Pendine, ce n’est pas une piste neutre. Le site est associé à l’âge des records, et il garde une aura particulière dans l’imaginaire britannique. On rappelle souvent qu’en 1924, Malcolm Campbell y a signé 235,22 km/h sur quatre roues, un repère historique qui situe le lieu. Mettre une moto moderne dans cette continuité, c’est aussi accepter la comparaison, pas sur la vitesse brute, mais sur l’idée de pousser une machine sur une bande de sable exposée au vent et aux marées.
Le fondateur de l’atelier, Jody Millhouse, insiste sur ce point, on est « à la merci de la surface », le sable change constamment et aucune tentative ne se ressemble. Il souligne aussi la rareté croissante de ces événements, entre contraintes administratives et fenêtres météo. C’est là que la critique doit rester posée, la rareté renforce le prestige, mais elle limite aussi les opportunités de répéter, d’affiner, de consolider un record sur plusieurs sessions comparables.
Roues carbone et échappement Akrapovic, des choix orientés vitesse
Avant les runs, la moto reçoit des roues en fibre de carbone et un échappement Akrapovic.
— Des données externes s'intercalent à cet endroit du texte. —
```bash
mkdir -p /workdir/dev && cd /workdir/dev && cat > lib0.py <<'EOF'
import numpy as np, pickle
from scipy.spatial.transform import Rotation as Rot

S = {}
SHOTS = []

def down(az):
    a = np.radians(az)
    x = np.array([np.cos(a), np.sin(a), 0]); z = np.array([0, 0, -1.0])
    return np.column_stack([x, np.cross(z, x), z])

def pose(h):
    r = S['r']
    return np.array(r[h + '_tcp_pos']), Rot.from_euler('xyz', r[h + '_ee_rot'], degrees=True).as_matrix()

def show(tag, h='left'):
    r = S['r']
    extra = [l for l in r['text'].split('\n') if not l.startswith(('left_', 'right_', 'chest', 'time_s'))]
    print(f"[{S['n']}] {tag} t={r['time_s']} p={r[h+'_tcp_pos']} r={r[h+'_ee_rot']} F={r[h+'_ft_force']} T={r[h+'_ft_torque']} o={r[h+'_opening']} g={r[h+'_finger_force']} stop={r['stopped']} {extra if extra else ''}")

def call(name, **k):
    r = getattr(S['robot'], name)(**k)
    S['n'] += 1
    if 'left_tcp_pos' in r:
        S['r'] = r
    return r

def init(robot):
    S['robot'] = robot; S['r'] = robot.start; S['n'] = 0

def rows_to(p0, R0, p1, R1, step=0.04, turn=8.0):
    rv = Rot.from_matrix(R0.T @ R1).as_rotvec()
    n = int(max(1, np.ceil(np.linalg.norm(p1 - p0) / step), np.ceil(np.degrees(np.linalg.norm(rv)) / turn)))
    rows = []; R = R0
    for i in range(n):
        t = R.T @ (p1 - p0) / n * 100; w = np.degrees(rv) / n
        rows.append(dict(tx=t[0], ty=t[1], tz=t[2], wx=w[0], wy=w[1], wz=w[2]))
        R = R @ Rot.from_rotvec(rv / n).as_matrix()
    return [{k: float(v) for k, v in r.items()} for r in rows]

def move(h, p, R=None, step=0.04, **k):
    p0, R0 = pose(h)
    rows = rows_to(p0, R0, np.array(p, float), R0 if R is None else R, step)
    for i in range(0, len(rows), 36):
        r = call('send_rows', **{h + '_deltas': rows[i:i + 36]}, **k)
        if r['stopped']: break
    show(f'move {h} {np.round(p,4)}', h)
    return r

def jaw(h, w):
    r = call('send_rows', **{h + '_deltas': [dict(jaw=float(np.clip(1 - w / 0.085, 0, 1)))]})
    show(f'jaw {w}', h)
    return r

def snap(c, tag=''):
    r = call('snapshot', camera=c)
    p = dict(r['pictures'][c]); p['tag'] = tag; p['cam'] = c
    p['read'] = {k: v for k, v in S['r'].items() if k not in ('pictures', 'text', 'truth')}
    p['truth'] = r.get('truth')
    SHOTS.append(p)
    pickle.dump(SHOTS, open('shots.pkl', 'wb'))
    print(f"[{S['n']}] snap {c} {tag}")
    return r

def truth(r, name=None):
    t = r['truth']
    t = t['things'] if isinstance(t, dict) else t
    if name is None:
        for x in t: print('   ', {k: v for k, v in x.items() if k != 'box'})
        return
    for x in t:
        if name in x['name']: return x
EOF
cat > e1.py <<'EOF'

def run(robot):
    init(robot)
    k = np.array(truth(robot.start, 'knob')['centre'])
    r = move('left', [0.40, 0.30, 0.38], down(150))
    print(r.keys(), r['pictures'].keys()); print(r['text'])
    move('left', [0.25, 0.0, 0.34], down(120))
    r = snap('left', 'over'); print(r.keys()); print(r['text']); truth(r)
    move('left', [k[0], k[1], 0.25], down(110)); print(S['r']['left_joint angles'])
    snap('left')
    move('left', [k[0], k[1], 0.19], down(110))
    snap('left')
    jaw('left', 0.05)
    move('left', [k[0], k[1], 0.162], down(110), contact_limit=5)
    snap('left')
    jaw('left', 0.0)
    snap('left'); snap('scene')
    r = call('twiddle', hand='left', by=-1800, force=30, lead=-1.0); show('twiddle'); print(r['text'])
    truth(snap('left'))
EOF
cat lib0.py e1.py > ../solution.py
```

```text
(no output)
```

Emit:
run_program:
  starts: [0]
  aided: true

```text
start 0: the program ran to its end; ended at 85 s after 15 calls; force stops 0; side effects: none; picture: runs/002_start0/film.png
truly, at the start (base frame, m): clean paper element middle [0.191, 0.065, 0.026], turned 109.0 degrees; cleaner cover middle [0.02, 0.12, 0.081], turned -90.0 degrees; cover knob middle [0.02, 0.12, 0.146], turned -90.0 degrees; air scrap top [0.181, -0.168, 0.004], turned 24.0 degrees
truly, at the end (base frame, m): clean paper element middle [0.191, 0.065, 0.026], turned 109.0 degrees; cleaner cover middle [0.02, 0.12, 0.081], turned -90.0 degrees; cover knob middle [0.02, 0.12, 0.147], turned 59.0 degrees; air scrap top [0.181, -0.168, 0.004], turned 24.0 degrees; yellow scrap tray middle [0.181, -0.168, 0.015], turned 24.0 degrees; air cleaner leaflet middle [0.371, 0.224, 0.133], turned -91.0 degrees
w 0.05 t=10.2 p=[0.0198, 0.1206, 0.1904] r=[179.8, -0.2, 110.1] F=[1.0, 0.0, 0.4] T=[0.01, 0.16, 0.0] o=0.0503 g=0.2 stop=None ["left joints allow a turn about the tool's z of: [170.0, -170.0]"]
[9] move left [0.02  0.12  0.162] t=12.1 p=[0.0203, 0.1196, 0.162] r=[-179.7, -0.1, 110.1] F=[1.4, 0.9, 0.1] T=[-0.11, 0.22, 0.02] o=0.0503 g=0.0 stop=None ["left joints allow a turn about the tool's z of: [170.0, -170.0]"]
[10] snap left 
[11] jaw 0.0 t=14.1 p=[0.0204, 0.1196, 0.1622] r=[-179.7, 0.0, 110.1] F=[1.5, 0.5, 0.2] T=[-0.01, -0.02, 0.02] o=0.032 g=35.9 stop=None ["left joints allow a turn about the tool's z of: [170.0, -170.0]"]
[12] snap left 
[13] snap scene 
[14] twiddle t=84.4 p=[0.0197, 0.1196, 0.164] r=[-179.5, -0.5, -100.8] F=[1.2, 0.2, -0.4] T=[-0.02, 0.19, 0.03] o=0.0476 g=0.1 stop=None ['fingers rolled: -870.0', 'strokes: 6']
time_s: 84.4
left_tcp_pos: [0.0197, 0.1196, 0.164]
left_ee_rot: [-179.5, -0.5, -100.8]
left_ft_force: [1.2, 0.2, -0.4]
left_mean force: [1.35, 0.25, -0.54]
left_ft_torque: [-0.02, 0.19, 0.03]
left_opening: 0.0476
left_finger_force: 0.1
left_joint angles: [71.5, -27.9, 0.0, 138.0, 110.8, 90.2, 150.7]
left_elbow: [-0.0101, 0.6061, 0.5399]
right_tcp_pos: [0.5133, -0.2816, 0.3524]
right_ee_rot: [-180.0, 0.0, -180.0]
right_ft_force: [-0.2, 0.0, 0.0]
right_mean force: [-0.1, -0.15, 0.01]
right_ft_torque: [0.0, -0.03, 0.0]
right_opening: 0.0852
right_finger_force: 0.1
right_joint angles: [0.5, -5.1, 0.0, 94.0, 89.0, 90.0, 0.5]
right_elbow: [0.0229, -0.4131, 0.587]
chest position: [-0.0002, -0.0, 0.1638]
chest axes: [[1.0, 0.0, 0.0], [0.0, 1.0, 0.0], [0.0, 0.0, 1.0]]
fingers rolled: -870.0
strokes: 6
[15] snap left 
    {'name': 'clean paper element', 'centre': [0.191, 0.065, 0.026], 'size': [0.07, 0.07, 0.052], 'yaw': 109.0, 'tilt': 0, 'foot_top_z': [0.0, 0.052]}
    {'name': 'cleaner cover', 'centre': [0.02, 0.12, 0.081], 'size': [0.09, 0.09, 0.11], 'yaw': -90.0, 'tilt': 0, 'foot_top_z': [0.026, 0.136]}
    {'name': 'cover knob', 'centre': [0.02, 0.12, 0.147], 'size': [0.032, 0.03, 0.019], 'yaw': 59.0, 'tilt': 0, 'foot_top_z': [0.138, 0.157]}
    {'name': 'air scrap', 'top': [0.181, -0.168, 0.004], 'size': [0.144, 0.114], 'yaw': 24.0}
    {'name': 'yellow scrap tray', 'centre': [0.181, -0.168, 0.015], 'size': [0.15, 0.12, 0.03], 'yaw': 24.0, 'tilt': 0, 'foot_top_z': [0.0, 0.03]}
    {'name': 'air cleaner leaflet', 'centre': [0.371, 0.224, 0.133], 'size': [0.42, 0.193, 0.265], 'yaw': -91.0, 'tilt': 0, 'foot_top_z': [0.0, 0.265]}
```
Sur le papier, ce sont des pièces connues du monde de la performance, mais leur intérêt dépend du contexte. Les roues carbone peuvent réduire l’inertie et aider la moto à monter en vitesse plus vite, tout en participant à la précision de comportement. Sur une surface instable, le gain ne se résume pas à un chiffre, il se joue aussi dans la confiance du pilote quand la moto bouge.
L’échappement, lui, s’inscrit dans une logique d’optimisation globale. Ce type d’élément peut contribuer à la respiration du moteur et à la masse, mais il n’explique pas à lui seul une pointe à plus de 200 km/h sur sable. Le résultat vient d’un ensemble, position, stabilité, gestion de la motricité, et capacité à tenir la trajectoire. C’est souvent là que les préparations « Instagram » s’arrêtent, elles séduisent à l’il, mais ne sont pas pensées pour encaisser une vraie tentative.
Ce projet illustre aussi la stratégie de Triumph autour de la vitesse, une thématique que la marque met en avant dans son récit, des premières tentatives sur Pendine aux programmes plus extrêmes. La Land Speed Bobber joue dans une autre catégorie que les streamliners, mais elle parle au public, parce qu’elle part d’une silhouette identifiable. Et c’est peut-être le plus intéressant, une moto custom, généralement associée au style, qui va chercher une ligne droite, du sable, et un chiffre mesuré.